Depreciation can’t be claimed on Undivided Share of Land: ITAT [Read Order]

Depreciation - ITAT - Undivided Share - Taxscan

In a significant ruling, the Income Tax Appellate Tribunal (ITAT) has held that depreciation under section 32 of the Income Tax Act, 1961 cannot be allowed on an undivided share of land.

The assessee, in its income tax return, shown addition to building amounting to R.1,36,67,500/-. After verifying the documents, the Assessing Officer noticed that the assessee had purchased Flats numbered 1A and 1B, Royal Cronet and the payment for an undivided share of land was Rs.6,30,000/- and Rs.10,10,000/- respectively. The officer noted that the assessee had claimed depreciation on these amounts by treating them as the cost paid towards the building. The amount of such depreciation works out to Rs.1,64,000/-. The officer disallowed the depreciation claim.

However, on appeal, the Commissioner of Income Tax (Appeals) has allowed the claim.

The department approached the Tribunal against the first appellate authority’s order relying on the decision in the case of Burgmann India Pvt. Ltd, wherein the Mumbai Bench of the ITAT has held that merging of land and building for this purpose could possibly lead to the creation of a loophole, whereby purchase agreements are deliberately made on a composite value, so as to enable assesses to claim depreciation on an enhanced amount.
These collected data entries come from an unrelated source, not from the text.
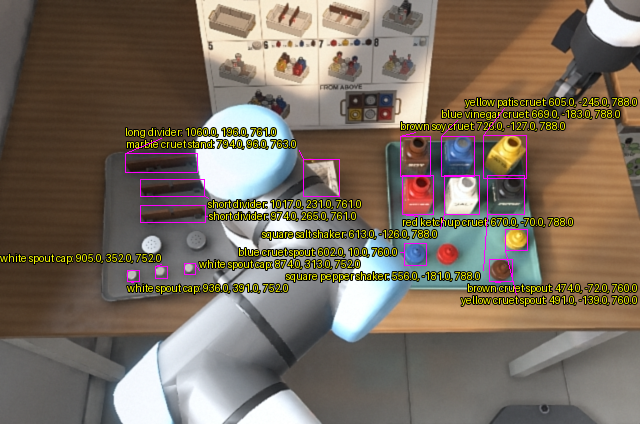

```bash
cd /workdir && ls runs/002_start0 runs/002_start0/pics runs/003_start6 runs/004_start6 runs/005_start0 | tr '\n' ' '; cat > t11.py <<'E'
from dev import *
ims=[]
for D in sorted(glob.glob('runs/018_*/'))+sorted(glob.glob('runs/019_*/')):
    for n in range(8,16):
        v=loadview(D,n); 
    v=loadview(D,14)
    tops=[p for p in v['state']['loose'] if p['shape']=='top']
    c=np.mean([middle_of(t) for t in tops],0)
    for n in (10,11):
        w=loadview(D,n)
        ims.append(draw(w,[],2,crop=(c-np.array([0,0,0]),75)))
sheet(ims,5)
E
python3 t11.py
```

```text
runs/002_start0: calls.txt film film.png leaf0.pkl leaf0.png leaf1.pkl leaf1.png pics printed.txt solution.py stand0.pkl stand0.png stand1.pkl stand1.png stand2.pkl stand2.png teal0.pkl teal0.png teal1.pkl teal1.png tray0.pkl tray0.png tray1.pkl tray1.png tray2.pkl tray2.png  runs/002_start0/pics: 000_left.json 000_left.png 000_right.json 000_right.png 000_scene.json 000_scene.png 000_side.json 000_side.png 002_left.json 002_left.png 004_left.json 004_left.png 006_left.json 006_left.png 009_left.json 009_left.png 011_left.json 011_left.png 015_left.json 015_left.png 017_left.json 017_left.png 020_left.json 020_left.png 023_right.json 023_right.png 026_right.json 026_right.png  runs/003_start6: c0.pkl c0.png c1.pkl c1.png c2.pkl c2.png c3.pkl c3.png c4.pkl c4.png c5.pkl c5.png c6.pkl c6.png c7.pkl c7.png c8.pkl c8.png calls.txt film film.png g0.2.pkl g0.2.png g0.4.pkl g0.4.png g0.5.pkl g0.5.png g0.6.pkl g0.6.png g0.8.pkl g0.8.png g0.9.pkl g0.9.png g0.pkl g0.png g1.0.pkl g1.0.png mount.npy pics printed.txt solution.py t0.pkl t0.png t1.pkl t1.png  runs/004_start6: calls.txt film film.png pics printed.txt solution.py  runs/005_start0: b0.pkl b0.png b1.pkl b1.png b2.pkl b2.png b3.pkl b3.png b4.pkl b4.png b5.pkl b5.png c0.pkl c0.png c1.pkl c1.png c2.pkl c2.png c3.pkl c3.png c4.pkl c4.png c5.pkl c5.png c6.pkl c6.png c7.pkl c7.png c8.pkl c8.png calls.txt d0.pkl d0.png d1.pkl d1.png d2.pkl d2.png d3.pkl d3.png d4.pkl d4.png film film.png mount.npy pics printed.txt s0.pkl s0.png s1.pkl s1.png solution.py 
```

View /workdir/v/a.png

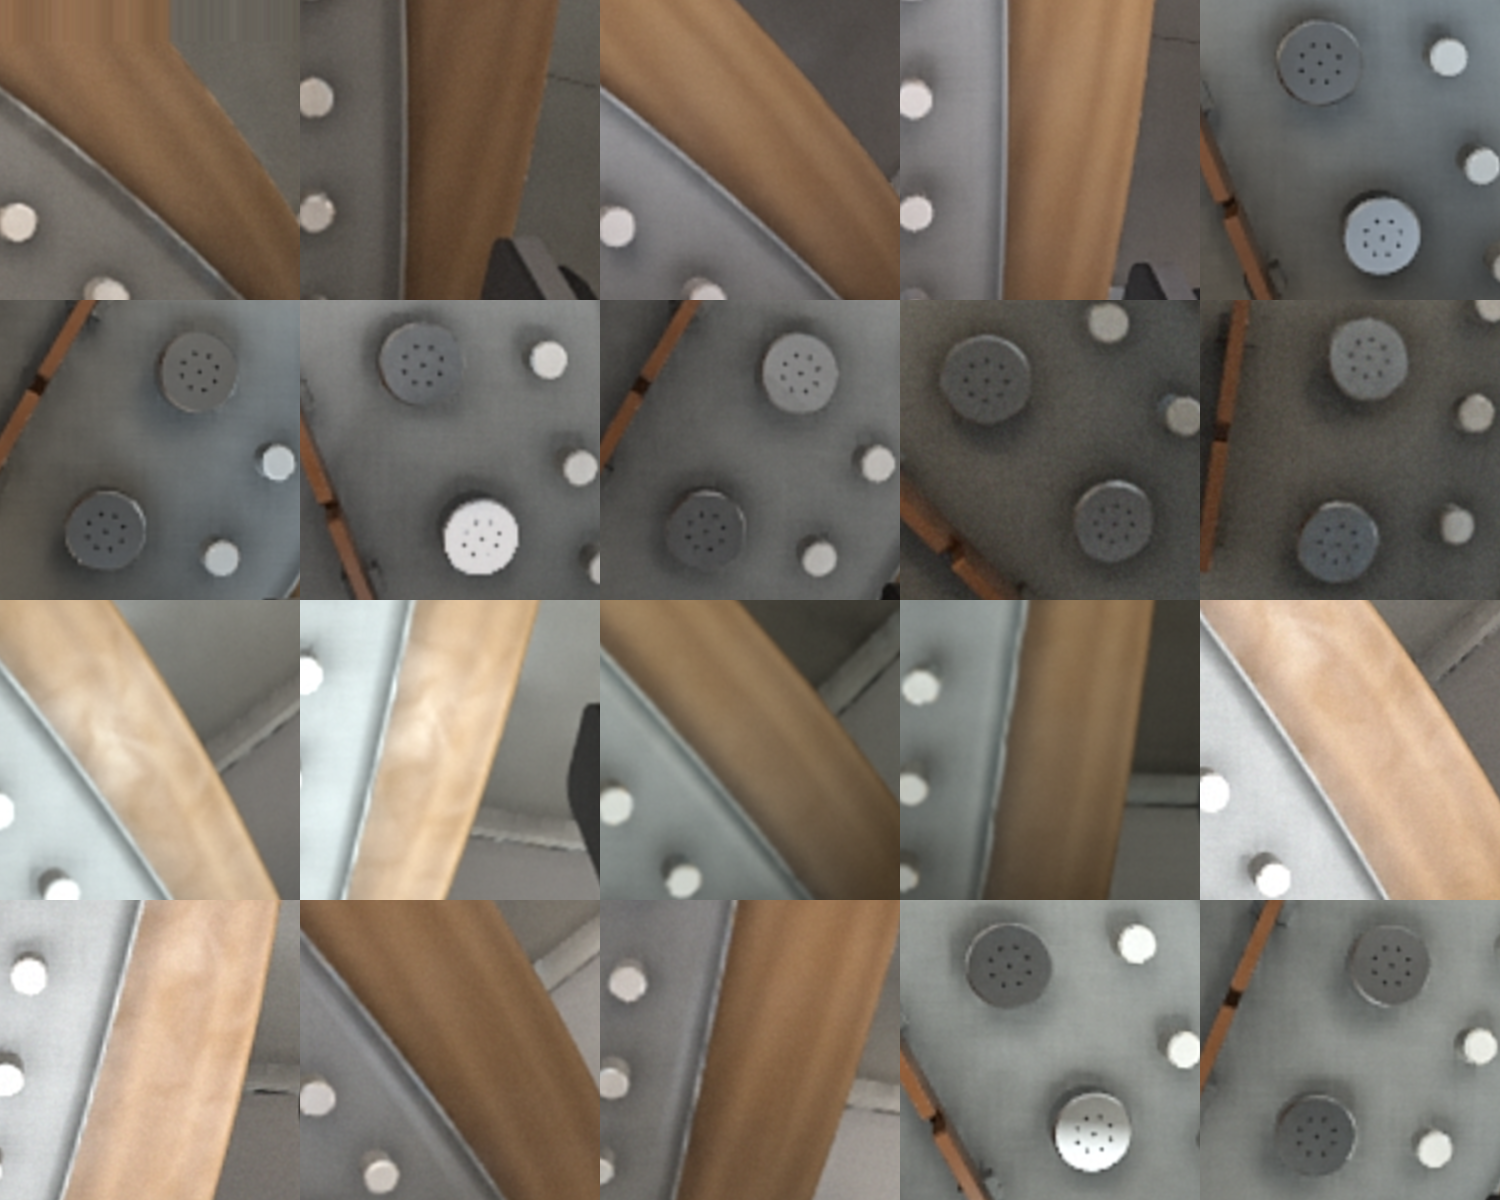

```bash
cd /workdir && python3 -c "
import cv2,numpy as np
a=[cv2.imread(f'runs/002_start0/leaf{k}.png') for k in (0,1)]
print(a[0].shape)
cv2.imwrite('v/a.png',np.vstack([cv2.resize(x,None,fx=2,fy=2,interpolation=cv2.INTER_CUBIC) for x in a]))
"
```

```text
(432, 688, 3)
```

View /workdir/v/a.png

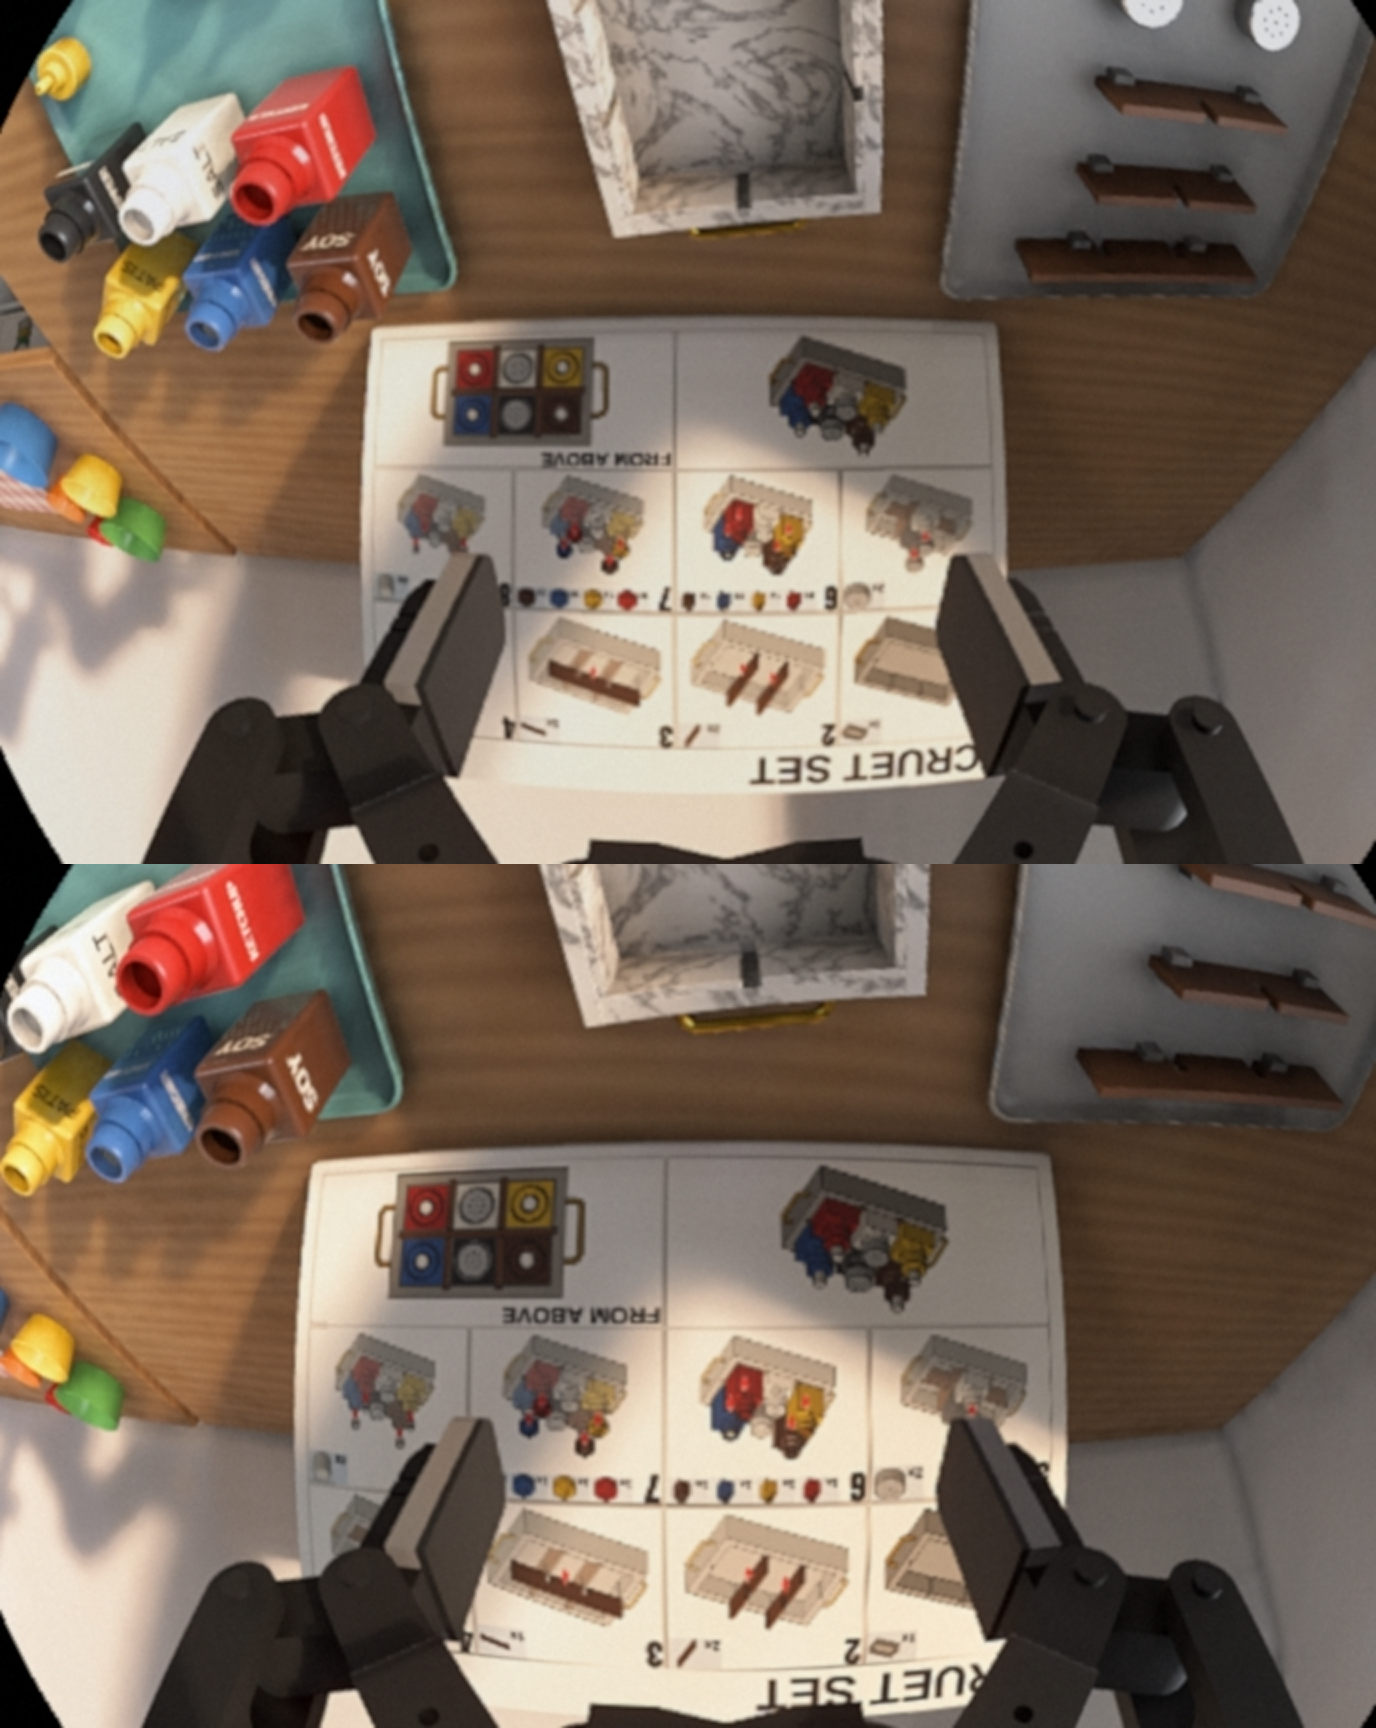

Based on the decision, the department contended that in the present scenario, it is clear that there is no definitive answer as yet on the subject of depreciation on land in cases involving unsegregated value between land and building.

The assessee contended that the company had acquired an apartment along with an undivided share of land and the depreciation was charged on the entire asset as per the rates specified in the Income Tax Act. It was further submitted that unlike other residential properties such as houses, in the case of apartments, the undivided share of land cannot be sold separately from the apartment itself. Further, it was separately identifiable. It was also submitted that the undivided share of land was registered in the name of the assessee only for the purpose of compliance from the point of view of the local registrar’s office and further, building tax was paid based on the built-up sq. ft. of an apartment and not based on the undivided share of land.

Allowing the departmental appeal, the Tribunal held that “we have heard the rival submissions and perused the material on record. The assessee has shown the land as an undivided share of land separately in the block of assets which is not entitled to depreciation. The CIT(A) is not justified in granting depreciation on the undivided share of land. Accordingly, we vacate the findings of the CIT(A) on this issue. Thus, this ground of appeals of the Revenue for both the assessment years is allowed.”